Beyond the announced projects, Kidd pointed to the undeveloped land between The Wilson Hotel and Hotel Free West as a critical parcel in Big Sky. Closing that gap in the plaza, he said, is central to LMLC’s vision of Town Center fulfilling its role as a community gathering place for both locals and visitors.

“It is where tourists and residents come together,” he said.

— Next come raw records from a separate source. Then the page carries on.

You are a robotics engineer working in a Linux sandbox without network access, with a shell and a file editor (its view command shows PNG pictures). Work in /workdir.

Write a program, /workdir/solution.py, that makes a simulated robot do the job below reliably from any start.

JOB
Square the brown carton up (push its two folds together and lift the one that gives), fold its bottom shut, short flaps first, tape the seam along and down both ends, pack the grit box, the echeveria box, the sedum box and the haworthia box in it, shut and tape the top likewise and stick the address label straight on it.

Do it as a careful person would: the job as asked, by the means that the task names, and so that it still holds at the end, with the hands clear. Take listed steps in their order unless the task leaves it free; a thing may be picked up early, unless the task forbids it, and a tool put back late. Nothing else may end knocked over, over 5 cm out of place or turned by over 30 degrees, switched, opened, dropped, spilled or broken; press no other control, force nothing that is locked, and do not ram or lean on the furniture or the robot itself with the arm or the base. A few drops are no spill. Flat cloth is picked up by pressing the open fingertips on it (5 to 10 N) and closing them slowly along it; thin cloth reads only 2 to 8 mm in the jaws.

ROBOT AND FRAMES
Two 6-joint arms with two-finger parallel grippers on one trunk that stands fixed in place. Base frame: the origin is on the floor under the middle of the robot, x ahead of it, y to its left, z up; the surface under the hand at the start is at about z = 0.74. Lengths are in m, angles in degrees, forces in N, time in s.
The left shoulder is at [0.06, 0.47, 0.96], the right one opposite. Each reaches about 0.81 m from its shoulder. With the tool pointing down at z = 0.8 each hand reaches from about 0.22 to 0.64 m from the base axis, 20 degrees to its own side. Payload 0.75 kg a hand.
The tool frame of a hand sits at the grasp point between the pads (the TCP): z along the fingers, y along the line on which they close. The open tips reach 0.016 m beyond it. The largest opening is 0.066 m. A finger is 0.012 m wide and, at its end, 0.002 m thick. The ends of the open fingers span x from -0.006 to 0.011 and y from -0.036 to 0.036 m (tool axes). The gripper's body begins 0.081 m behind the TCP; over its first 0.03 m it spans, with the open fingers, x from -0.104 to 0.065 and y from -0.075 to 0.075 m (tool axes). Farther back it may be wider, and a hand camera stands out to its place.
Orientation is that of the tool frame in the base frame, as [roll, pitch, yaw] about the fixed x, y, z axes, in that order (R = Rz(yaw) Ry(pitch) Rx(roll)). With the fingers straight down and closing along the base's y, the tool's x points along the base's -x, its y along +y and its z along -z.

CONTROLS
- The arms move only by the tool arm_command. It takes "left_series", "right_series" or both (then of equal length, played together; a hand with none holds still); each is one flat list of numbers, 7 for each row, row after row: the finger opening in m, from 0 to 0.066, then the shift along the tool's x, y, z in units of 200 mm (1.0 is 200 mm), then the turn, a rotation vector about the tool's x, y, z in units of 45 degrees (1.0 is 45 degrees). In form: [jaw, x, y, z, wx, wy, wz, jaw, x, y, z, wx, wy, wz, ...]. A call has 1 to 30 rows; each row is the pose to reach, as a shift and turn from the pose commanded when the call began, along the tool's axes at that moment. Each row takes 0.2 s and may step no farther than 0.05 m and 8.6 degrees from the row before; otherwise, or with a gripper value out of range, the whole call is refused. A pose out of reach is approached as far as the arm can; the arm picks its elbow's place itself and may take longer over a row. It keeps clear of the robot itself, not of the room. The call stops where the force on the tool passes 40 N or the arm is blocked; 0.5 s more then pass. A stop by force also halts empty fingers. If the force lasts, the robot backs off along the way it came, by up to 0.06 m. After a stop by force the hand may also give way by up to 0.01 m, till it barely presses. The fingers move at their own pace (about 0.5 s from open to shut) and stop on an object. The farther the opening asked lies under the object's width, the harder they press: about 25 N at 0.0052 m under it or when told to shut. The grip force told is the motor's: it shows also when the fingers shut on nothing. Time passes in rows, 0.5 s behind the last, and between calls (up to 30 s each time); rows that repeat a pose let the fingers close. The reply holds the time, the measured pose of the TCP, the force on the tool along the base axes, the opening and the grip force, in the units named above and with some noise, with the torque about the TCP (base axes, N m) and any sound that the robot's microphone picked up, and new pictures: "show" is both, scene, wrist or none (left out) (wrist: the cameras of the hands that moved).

“We want to have these conversations as a community,” said Kidd in response to an audience question about Town Center development. “Nothing is off the table … everything is on the table, and we don’t have 10 years to figure it out either. We do need to figure it out like, pretty soon.”

Rooted in community

The open house meeting closed with archival footage of Taylor Middleton, former Big Sky Resort president and COO and a longtime Big Sky community leader whose vision helped shape the resort town for the decades he called it home. His words drew a clear line from the past to the present challenges Kidd outlined.

“Qualitatively, we’re not building just a ski resort, we’re not just a series of developments, but we’re also participating in developing community,” Middleton said in the posthumous video clip. “The thing that makes me most proud is we are in the process of building a community. It’s a community of great skiing, great recreation and a community that’s got legs for the future.”

As he wrapped up, Kidd echoed that sentiment, acknowledging the tension between what Big Sky is and what it is still working to become and what he calls two interdependent goals: “to be both a world-class resort destination and a thriving year-round community,” Kidd said.

“I think Taylor said it best,” Kidd concluded ahead of a Q&A session. “The future’s bright.”

Victoria Smith contributed to the reporting of this story.